When I was a kid, I was quiet and awkward and introverted and shy, and kept everything inside.  I began to come out of my shell a little bit in high school, but I didn’t really blossom until college, when I finally found my people, and suddenly it was like I was Dorothy moving from a black-and-white world to a Technicolor one. I was in love with everything and everyone.  I was in love with the pretentious gay philosophy major who lived downstairs and I was in love with the blonde sorority girl down the hall who is now a major writer for Buzzfeed and I was in love with anyone who would stay up with me until the sun rose, sitting in the dorm lounge and talking about books.  I had this big colorful soft squishy heart that I’d kept hidden my whole life and I just wanted to give it to someone, but every experience was new, so I gave it to everyone, and because it was all new to me, I had no defense mechanisms to protect myself or avoid getting hurt.  I was forever falling for people who didn’t want me back and breaking my own heart and crying and feeling devastated and writing terrible poetry and being afraid I’d never feel anything ever again.  But hearts are elastic, they bounce back when we let them, they’re made for love and if you just give them a little time they’ll heal and move on to somebody else.

Then when I was twenty-four, my mother was diagnosed with a terminal illness, and I shut down.

The only way I could cope with the panic and the grief was to force myself not to feel it.  I knew my mother was not fine, but I told myself over and over that she would be. I knew that I was not fine, but I told myself over and over that I was.  Sometimes when I was alone at night I would feel it, this huge dark cloud thing hovering over me, and I would feel myself, very firmly, very carefully, shoving it back down into a box and locking it up.  It was an almost physical sensation.  I can remember it vividly.  It was spectacularly unhealthy, but it was also the only way I could survive. 

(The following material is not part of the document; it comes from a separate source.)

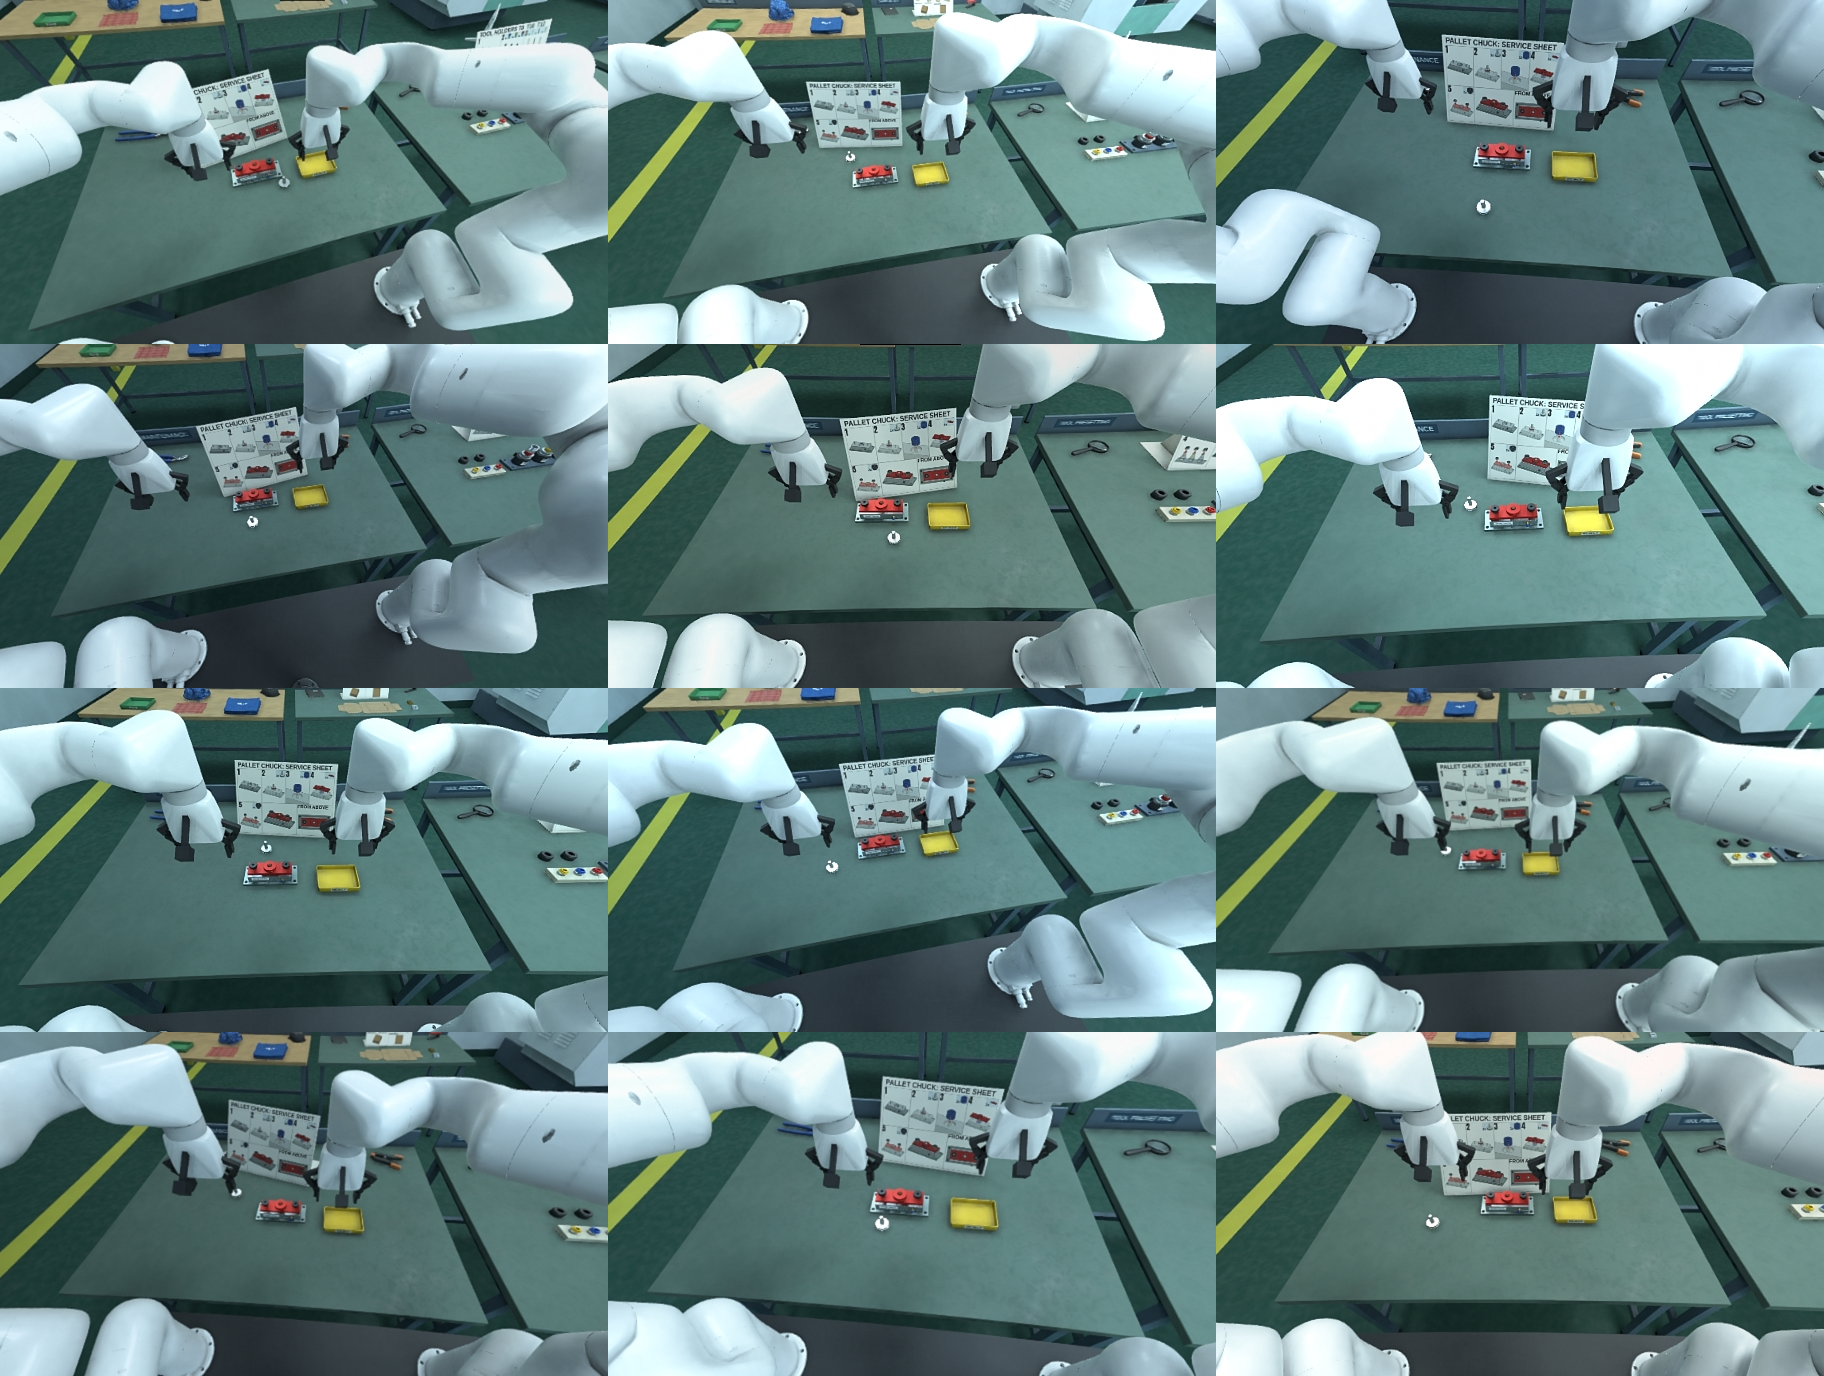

She died when I was twenty-seven, and my clearest memory of that day, and of the period immediately after, was that I felt nothing.  I cried when I got the phone call from my dad, because of the shock.  I didn’t cry again – about her, or about anything – for years.  I went from being someone who would burst into tears at, like, a Verizon commercial about grandparents, to someone who didn’t cry at her own mother’s funeral.  Some switch had flipped inside me, and it was like the part of me that could feel things was just gone.  I lost three grandparents in the years after my mom died, and I sang at all their funerals, and I felt nothing.  I knew that I loved them, and I knew that this thing that was happening was sad, but I felt it in this very muffled, dim, distant, far-off way where if you had asked me if I was okay I would have told you that I was fine and I would have believed that to be perfectly true.

It was terrible.

Grief made my sister more emotional – she cried a lot, she was more demonstrative, she wanted to process her feelings out loud – but it shut me down completely.  And it took that big sparkly heart full of love for everybody with it.  I tried, every once in awhile, half-heartedly, to go out on an internet date, but I felt nothing.  I didn’t know then what “demisexual” meant, and that I’m simply not wired to sit across the table in a bar from a total stranger and feel the things you’re supposed to feel in that situation; I need that emotional connection before any of the other stuff happens.  But I wasn’t able to form that emotional connection.  From time to time I might feel a fleeting spark of a wistful crush on the cute divorced older lady poet in my writing group, or develop complicated feelings for one of the revolving door of tortured, dramatic, toxic artistic men that seem to be forever populating my life, but it wasn’t the same. I spent ten years convinced that I was broken; that my mom’s death meant that the part of me that knew how to feel things was dead too.  I would, at that moment, have given absolutely anything to be that heartbroken twenty-year-old sobbing over being rejected by a pretty straight girl, because at least that Claire could feel things.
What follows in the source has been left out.